そうすると、右平均原価率を用いて前記売上算定方式により算出した原告の昭和二九、三〇年度の各売上金額はいずれも不当たるを免れない。

ちなみに、被告は原告の帳簿には信ぴよう力なしとしてこれを否認しながら、一方においては推計の基礎として売上元帳の卸売、掛小売の記載、仕入元帳の仕入の記載を資料とし、殊に被告が信ぴよう性のないことを強調する現金売の記載についても前記平均原価率を算出するための資料である小売部門の取引比率の算定にあたつてはこれを利用していると認められるのであつて、その根本的態度において矛盾なしとすることはできない。

(二)  以上の通り昭和二九年度、同三〇年度について、被告のなした売上金額の推計は結局不当であるけれども、原告は右各年について、売上を金二二、七〇一、一二九円、金二五、四八二、五四一円の限度においてこれを自認して争わないところである。そうしてその余については被告主張の右両年度の各収支計算書のうち仕入(二九年度のみ)修繕費(三〇年度のみ)償却費当期利益金の項目以外の金額については当事者間に争いはない。

よつて右の限度で各年度の所得金額を算出するに、昭和二九年度については、原告の争う仕入、減価償却の額はいずれも被告主張のそれの方が多いので、その当否の判断をするまでもなく、いずれにしても昭和二九年度の利益金すなわち所得は皆無とならざるをえない。したがつて、これと異なる被告の同年度についての本件審査決定は不当として取消を免れない。

(三)  続いて昭和三〇年度の利益金について判断するに、修繕費について、本町営業所西店の開業に際し、借用建物の改築を行い、これに金七八、〇〇〇円の支出をしたことについては当事者間に争いはない。被告は右を資本的支出として考慮するに対し、原告は右は常時修繕的なものであるから全額損金計算すべきであると主張するが、右は支店の開設に際して支出された点に鑑みれば資本的支出とみなすべきであり修繕費として計上すべきではない。
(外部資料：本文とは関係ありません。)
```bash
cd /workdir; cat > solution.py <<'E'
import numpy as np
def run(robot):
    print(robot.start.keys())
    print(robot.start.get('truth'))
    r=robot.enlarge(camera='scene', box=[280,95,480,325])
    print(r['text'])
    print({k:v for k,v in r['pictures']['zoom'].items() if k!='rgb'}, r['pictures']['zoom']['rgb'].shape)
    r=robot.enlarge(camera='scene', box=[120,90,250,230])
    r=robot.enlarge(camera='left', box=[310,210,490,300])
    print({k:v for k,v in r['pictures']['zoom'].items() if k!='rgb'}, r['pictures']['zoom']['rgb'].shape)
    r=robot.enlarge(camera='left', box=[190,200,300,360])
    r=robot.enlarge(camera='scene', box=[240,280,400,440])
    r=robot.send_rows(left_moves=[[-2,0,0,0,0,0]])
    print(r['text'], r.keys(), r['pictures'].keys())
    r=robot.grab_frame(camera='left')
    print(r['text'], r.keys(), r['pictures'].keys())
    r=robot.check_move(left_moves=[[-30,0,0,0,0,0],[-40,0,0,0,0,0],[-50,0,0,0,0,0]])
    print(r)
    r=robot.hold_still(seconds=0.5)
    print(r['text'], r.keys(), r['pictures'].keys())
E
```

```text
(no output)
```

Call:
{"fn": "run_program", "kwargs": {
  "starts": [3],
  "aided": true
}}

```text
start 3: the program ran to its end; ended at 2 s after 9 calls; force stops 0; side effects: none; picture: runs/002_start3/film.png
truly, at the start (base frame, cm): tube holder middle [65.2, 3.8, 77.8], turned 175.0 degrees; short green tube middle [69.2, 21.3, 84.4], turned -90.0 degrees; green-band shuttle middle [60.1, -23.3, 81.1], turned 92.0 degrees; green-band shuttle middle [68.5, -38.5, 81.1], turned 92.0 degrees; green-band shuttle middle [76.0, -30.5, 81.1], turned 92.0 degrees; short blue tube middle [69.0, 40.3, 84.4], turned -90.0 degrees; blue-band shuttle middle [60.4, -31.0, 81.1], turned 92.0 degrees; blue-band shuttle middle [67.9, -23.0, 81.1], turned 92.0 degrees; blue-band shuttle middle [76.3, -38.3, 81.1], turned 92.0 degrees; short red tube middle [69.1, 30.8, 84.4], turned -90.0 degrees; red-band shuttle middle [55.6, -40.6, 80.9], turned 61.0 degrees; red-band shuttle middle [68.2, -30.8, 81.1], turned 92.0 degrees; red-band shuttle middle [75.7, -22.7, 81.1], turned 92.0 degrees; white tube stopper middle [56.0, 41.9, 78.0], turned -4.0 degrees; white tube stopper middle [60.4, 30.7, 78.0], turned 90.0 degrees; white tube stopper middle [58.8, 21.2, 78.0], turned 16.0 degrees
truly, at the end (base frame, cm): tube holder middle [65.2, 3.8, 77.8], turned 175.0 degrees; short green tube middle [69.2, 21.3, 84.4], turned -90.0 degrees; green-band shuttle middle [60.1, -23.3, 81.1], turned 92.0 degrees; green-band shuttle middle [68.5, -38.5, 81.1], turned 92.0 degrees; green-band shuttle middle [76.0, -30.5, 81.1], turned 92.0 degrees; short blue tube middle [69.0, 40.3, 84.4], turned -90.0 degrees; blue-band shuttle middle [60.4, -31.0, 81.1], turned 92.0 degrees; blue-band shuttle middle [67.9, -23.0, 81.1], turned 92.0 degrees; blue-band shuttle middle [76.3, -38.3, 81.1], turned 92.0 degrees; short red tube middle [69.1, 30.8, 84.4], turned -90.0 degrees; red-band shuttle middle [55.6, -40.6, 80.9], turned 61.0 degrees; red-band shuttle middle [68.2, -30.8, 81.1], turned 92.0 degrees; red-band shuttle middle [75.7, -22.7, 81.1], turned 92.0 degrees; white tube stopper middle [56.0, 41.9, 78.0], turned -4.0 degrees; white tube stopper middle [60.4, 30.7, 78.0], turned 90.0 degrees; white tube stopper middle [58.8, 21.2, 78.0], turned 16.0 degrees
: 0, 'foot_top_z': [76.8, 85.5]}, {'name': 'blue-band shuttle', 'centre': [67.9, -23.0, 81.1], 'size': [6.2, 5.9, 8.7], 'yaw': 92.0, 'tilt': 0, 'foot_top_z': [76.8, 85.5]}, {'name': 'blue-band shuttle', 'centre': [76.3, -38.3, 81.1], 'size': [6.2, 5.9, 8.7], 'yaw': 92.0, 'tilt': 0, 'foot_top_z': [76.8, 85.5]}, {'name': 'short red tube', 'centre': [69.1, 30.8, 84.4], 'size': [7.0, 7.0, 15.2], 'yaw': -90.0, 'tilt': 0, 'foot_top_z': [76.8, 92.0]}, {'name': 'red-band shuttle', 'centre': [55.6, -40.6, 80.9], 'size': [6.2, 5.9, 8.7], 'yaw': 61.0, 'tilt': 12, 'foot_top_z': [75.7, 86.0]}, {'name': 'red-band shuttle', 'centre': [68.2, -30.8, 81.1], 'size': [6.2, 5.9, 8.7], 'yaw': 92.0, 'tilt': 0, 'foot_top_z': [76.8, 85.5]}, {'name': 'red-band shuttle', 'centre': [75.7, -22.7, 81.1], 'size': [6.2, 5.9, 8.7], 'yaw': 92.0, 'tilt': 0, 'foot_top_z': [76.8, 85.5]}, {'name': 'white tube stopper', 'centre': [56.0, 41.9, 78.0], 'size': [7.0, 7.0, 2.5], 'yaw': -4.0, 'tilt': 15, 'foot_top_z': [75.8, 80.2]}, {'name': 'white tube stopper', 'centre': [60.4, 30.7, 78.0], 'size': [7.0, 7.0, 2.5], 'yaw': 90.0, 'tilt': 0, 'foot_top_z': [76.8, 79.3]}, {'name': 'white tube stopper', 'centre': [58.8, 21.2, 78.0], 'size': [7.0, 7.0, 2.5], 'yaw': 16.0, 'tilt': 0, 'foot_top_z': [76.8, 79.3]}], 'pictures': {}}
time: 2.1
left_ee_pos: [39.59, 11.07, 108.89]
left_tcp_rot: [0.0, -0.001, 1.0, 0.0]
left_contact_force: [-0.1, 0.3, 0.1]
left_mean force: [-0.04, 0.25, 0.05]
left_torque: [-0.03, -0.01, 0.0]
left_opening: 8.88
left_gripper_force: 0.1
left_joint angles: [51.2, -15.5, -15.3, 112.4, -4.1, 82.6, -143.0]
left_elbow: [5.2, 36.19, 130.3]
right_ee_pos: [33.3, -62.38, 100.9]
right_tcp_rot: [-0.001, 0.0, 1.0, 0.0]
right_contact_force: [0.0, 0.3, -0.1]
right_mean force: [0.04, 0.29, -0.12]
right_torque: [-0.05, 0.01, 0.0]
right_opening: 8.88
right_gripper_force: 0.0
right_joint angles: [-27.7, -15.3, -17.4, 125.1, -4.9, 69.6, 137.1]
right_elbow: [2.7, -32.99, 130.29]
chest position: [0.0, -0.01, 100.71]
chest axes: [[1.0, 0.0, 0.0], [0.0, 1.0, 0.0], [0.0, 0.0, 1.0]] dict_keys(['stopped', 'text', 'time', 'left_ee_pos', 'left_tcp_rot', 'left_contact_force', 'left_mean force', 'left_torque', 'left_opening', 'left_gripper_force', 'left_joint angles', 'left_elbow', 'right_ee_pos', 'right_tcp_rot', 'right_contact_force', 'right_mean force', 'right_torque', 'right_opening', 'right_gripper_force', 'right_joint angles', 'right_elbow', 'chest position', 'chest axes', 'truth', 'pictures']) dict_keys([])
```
このことは開業に際し店舖を新築した場合との権衡からしてもかく考えるのが相当である。

そして、右金七八、〇〇〇円を、原告の主張の額である金一六一、六五〇円から控除した金八三、六五〇円の限度に於ては修繕費につき当事者間に争いはないところ、被告の主張額は金一〇一、六九七円であるから、金八三、六五〇円を超えて右に達するまでの額については、原告の利益になるところであり、右は原告の主張する資本的支出に対する減価償却費を修繕費の名目で計上したものであるとしても、右被告の主張額を原告の支出として認めるのが相当である。

又減価償却費については、被告主張の額(右修繕費に計上したものは含まず)は原告主張の額よりも多いのであるから、被告の主張額を支出として認めるのが相当である。

してみると、昭和三〇年度の原告の営業収支については、売上金額について原告の主張によるほか、すべて被告の主張によることになるから、これによつて計上すると原告の当期利益金すなわち所得金額は金一五八、四四四円となり、右の限度で被告の審査決定は正当であるが、その余は不当として取消を免れない。

四、以上の通りであるから、原告の本訴請求中昭和二八年度の青色申告承認取消に対する審査請求を棄却する旨の決定の取消を求める部分は理由がないので棄却することとし、昭和二九年度および同三〇年度の各法人税に関し所得金額をそれぞれ金一九六、四六七円、金二九三、三六七円とする旨の各審査決定の取消を求める部分については、前者については全部理由があるので認容することとし、後者については金一五八、四四四円を超える部分については理由があるので認容し、その余は失当として棄却することとし、訴訟費用の負担については民事訴訟法第八九条、第九二条本文を適用して、主文の通り判決する。